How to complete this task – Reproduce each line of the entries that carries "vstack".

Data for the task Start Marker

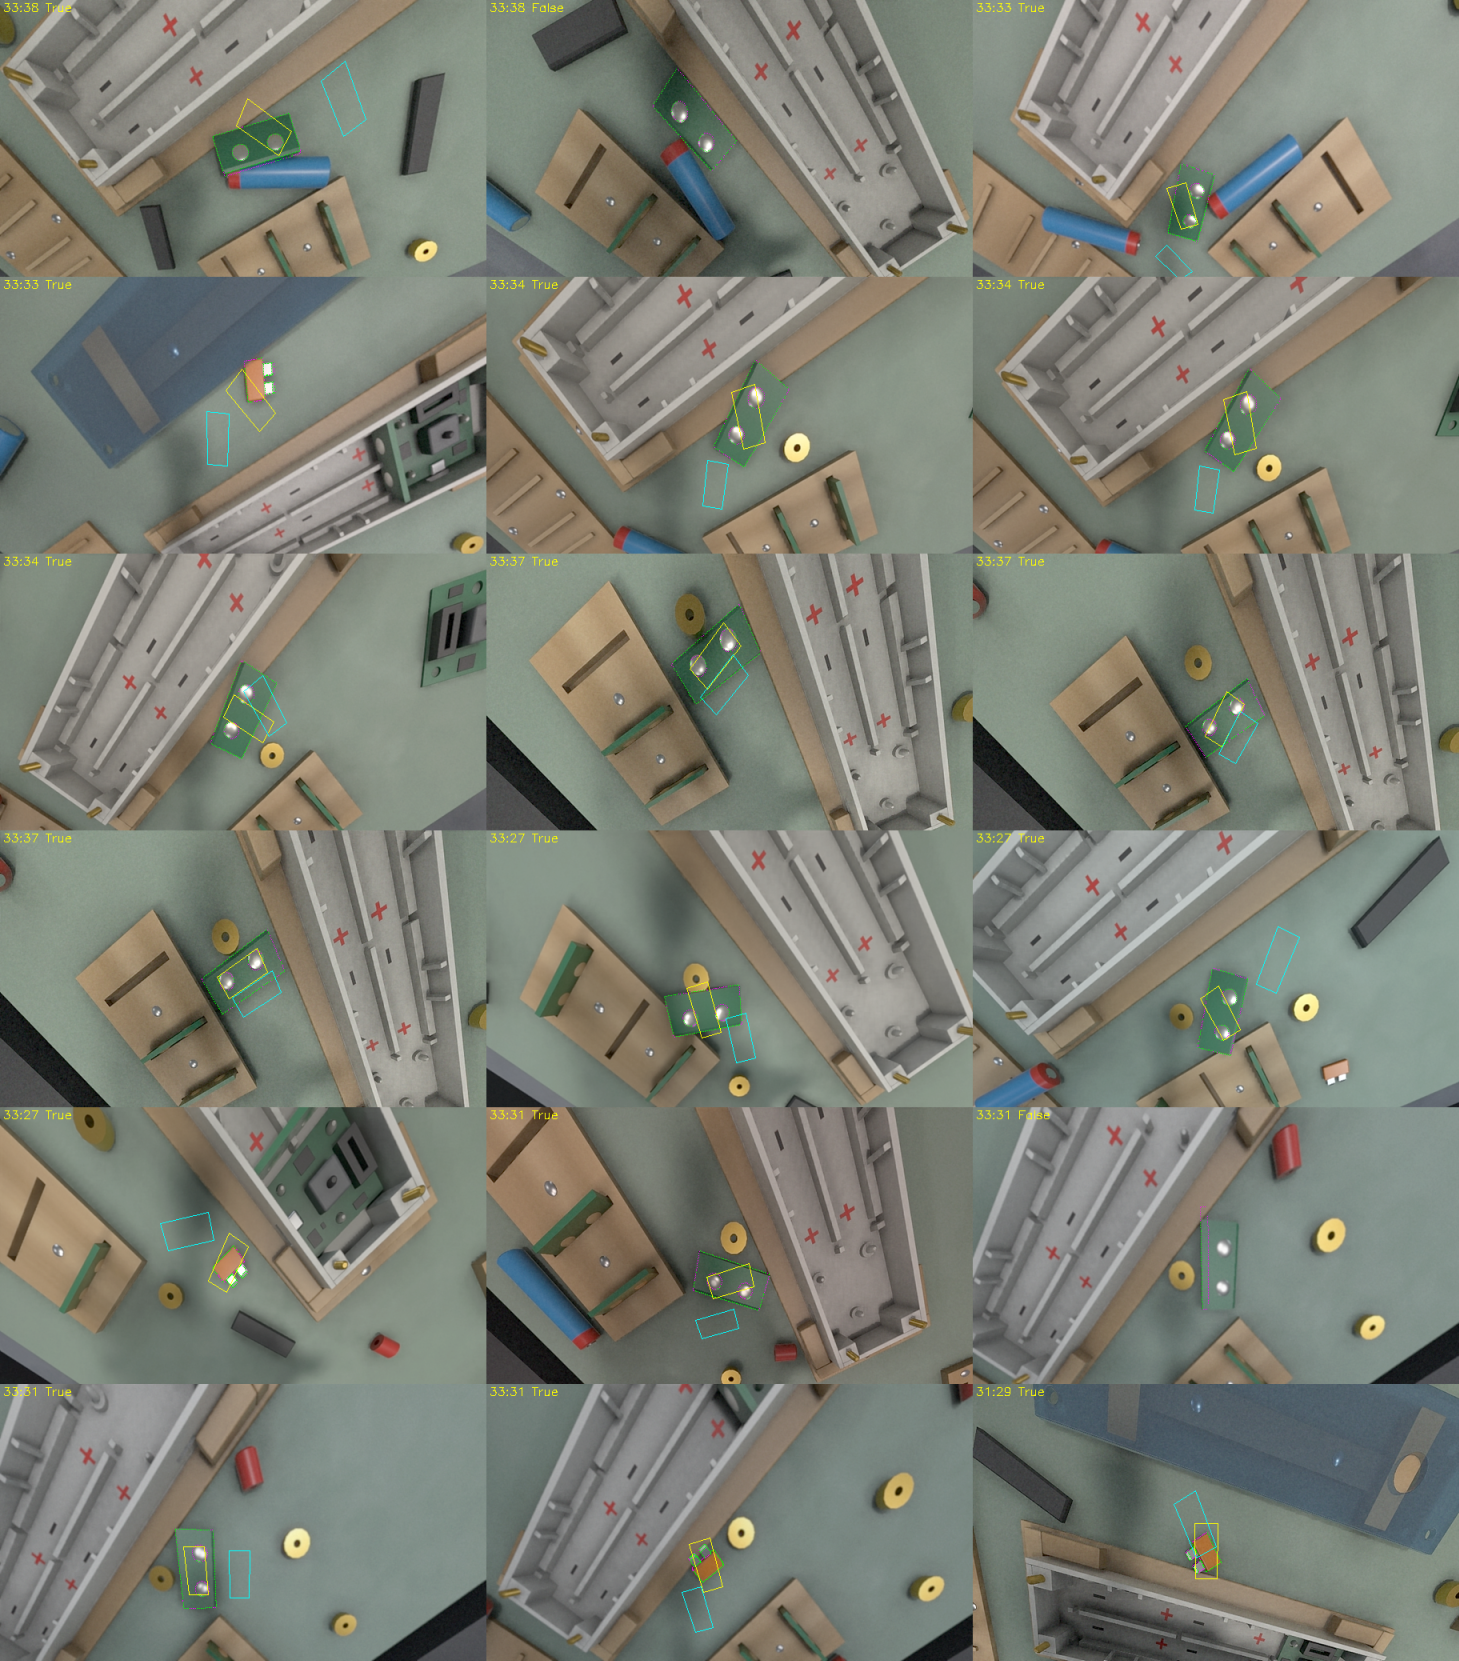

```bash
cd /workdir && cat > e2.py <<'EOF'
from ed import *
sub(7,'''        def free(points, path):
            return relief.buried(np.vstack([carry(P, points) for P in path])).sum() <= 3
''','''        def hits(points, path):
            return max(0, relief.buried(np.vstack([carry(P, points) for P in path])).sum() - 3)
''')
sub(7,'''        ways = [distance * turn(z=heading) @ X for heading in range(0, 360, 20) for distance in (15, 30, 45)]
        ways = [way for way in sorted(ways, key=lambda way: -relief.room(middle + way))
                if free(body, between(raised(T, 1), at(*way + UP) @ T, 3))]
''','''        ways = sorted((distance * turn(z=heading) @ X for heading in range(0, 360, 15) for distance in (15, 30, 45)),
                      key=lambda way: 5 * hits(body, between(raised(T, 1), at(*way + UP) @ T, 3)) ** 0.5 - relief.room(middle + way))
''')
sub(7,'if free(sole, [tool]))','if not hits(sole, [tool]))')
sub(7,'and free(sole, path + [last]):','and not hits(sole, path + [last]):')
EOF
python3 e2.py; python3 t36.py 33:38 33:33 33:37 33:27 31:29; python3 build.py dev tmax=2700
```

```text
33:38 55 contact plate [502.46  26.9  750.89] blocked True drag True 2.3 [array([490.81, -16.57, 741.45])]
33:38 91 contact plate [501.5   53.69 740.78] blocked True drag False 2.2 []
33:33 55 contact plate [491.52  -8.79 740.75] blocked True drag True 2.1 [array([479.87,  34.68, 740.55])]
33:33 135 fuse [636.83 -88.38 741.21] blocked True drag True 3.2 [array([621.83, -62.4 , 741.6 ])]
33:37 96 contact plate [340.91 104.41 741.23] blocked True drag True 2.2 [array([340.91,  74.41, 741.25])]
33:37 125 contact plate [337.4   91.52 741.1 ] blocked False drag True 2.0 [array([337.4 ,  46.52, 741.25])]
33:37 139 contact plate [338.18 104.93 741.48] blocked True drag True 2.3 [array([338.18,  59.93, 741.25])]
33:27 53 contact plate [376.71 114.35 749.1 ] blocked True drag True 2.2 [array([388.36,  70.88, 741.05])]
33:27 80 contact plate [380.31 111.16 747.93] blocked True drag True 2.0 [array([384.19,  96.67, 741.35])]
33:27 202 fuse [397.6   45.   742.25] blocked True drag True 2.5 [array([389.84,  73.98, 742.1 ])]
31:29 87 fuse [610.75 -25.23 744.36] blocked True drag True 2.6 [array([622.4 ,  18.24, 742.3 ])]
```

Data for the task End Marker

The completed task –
            return relief.buried(np.vstack([carry(P, points) for P in path])).sum() <= 3
            return max(0, relief.buried(np.vstack([carry(P, points) for P in path])).sum() - 3)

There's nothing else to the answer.